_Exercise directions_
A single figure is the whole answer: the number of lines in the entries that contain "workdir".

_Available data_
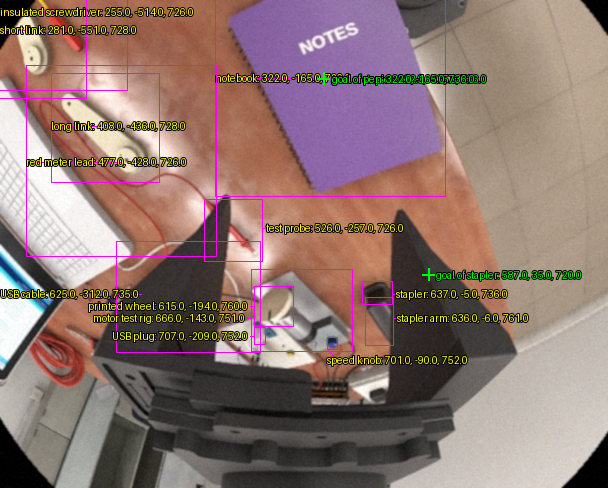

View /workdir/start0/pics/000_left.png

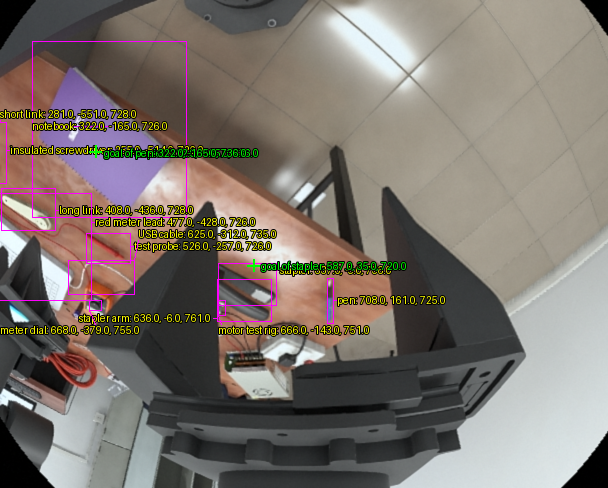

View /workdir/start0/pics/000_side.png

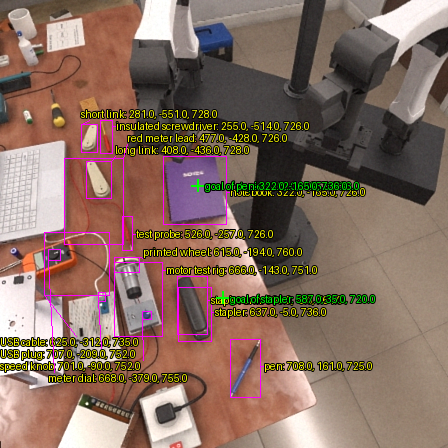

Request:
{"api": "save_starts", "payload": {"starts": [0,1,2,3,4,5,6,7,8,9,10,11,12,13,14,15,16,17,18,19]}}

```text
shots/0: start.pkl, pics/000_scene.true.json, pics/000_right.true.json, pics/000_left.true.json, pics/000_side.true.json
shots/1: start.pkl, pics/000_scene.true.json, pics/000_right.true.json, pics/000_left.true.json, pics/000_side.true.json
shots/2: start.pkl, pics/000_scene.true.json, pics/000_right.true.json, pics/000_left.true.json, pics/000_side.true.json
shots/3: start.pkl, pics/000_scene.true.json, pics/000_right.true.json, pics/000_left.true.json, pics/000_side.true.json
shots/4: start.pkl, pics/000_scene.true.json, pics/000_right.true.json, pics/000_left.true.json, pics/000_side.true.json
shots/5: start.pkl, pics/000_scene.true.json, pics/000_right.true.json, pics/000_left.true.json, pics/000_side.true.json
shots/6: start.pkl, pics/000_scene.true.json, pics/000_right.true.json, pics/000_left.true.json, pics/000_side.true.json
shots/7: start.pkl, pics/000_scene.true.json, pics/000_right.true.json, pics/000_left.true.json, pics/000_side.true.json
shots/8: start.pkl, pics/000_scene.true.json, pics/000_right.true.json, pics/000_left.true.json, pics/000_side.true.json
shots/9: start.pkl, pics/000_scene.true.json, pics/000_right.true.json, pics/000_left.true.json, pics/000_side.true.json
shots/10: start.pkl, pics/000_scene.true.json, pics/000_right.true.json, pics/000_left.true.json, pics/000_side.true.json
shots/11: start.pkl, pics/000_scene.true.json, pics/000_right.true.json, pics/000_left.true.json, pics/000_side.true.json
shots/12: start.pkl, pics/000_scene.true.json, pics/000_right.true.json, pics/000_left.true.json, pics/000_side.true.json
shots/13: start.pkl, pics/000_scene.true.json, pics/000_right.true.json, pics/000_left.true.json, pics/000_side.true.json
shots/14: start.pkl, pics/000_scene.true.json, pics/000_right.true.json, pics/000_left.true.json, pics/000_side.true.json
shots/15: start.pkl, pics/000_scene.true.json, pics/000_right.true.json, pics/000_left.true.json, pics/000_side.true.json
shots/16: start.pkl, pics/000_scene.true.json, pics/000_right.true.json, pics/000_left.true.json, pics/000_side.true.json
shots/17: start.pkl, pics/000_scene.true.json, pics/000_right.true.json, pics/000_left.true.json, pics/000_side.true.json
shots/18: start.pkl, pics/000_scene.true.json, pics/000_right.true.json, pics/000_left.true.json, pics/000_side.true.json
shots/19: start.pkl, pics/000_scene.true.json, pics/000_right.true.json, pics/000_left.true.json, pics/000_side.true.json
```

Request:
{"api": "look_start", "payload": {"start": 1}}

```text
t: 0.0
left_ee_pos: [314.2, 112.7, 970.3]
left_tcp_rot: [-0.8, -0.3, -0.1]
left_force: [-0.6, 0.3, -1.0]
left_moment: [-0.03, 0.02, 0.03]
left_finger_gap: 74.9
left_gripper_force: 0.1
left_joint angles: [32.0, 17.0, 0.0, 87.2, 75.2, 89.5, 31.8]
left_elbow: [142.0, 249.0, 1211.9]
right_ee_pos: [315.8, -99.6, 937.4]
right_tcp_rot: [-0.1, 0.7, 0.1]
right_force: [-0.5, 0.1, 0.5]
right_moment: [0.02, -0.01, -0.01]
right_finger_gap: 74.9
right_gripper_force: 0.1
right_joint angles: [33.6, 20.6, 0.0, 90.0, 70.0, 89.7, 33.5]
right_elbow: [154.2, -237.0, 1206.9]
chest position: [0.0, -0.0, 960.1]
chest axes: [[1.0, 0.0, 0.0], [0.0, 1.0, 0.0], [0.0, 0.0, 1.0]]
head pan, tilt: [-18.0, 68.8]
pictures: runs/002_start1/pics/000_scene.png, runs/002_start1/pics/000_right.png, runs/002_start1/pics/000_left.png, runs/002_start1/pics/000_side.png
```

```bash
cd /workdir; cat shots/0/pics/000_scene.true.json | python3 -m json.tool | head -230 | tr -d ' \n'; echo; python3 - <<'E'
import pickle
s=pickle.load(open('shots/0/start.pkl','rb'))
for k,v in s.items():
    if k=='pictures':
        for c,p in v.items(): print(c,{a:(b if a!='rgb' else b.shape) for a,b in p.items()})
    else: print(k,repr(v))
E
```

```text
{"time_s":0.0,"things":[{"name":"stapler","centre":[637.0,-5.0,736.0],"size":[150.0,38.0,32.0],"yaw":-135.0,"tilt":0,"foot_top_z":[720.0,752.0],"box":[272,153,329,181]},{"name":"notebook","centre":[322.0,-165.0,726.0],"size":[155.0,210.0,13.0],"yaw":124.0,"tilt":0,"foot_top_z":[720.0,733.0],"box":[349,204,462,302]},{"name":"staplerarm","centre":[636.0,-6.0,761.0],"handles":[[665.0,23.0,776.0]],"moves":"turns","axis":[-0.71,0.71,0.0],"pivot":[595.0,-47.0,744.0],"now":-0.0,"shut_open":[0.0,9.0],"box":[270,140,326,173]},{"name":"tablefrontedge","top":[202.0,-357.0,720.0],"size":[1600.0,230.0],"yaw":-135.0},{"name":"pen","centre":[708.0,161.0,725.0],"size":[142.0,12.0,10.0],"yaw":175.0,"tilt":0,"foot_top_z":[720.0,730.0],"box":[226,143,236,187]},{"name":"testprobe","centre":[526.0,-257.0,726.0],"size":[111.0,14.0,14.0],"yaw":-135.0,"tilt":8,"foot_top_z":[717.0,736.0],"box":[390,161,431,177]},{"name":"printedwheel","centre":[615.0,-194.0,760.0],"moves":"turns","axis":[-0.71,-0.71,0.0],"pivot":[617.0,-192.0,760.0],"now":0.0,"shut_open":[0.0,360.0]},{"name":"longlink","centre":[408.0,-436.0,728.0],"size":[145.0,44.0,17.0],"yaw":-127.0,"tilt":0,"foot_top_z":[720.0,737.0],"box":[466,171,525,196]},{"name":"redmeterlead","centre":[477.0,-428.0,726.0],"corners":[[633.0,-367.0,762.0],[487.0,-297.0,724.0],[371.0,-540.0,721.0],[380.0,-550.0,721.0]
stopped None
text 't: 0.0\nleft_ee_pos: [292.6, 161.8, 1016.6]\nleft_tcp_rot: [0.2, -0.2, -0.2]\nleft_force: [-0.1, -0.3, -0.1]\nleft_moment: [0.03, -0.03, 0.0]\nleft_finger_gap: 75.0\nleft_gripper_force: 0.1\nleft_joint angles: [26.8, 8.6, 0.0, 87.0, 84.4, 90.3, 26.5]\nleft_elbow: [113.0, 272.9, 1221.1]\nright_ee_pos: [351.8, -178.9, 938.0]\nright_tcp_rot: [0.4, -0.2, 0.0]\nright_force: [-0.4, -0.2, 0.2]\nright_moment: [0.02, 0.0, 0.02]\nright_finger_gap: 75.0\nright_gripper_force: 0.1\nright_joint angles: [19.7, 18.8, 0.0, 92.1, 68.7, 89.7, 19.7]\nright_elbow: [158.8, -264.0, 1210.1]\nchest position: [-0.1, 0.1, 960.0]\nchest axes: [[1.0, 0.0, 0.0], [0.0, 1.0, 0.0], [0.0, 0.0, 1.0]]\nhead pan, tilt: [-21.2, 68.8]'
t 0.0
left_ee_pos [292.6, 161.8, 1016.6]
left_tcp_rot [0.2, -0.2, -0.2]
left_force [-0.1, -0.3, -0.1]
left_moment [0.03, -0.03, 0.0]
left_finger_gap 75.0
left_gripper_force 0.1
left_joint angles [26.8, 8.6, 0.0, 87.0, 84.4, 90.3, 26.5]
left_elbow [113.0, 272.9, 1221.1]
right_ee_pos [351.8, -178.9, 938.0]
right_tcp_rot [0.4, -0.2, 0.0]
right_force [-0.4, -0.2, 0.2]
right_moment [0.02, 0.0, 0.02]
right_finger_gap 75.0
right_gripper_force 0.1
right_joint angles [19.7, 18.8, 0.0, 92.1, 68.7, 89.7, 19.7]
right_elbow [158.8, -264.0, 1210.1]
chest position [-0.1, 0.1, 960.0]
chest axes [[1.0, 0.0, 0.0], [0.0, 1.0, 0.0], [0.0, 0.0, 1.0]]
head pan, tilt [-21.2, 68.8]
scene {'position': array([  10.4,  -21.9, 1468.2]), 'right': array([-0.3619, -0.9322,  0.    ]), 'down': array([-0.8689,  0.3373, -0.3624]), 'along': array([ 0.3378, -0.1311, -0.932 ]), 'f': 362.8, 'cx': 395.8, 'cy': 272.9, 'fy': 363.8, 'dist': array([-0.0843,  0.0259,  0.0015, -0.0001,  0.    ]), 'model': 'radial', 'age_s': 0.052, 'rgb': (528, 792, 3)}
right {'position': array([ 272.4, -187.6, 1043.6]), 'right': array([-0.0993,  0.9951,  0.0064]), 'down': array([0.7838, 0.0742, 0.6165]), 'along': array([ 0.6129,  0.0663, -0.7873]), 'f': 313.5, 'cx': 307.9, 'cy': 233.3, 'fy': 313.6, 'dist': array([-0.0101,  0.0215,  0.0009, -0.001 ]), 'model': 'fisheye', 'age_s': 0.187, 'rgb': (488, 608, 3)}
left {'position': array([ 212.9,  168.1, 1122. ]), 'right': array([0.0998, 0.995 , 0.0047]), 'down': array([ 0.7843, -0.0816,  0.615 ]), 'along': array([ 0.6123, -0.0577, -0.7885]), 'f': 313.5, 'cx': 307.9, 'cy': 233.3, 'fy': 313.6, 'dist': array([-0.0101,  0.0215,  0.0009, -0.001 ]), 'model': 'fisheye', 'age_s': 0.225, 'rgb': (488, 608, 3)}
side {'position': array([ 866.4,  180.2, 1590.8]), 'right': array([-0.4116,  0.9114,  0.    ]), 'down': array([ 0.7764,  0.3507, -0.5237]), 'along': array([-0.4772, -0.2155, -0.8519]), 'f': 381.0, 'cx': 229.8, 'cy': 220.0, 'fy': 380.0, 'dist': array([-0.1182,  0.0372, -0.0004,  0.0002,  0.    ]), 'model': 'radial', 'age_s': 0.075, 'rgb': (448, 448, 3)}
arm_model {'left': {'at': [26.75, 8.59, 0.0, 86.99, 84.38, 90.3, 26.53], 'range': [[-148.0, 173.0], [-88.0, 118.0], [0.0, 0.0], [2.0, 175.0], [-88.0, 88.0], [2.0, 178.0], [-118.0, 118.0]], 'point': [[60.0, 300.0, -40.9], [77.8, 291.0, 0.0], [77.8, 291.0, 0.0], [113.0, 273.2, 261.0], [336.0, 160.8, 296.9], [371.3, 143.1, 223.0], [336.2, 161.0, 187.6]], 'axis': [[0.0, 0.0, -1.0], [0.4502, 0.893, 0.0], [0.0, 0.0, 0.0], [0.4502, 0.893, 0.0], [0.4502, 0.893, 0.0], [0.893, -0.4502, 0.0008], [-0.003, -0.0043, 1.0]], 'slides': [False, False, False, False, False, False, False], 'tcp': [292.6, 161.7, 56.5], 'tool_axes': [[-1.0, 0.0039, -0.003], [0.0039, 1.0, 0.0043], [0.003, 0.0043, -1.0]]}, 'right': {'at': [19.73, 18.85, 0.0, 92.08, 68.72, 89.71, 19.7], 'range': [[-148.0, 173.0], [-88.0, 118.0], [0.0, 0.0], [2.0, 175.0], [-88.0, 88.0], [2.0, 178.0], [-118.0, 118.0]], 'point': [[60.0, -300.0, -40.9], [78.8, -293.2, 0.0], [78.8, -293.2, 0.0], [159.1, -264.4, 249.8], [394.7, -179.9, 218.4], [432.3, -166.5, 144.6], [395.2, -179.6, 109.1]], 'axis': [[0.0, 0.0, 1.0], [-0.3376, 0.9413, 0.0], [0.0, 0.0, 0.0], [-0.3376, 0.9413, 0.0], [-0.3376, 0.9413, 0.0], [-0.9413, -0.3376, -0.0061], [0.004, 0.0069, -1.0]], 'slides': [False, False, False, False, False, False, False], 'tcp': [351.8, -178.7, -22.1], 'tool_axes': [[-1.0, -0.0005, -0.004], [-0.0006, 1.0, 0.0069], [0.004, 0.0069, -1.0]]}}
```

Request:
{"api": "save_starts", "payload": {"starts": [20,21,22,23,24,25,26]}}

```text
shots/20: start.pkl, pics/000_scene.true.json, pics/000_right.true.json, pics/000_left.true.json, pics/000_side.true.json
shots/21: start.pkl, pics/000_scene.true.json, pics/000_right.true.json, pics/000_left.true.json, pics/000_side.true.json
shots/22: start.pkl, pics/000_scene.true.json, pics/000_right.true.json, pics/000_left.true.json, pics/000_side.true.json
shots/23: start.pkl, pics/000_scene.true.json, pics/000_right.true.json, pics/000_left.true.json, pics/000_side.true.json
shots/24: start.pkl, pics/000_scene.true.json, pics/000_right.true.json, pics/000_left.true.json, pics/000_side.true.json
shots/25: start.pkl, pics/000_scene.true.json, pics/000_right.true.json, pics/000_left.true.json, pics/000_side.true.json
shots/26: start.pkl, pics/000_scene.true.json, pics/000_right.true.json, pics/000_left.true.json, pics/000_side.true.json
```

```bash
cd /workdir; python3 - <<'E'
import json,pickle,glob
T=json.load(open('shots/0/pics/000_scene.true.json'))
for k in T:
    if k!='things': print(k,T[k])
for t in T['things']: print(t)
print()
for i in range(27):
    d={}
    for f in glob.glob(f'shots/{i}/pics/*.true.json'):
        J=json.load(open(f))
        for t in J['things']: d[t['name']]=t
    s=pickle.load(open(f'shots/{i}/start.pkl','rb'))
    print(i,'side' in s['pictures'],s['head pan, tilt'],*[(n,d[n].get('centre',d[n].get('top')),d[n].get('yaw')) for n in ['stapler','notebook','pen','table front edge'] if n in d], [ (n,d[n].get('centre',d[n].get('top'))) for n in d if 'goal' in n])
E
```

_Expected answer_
4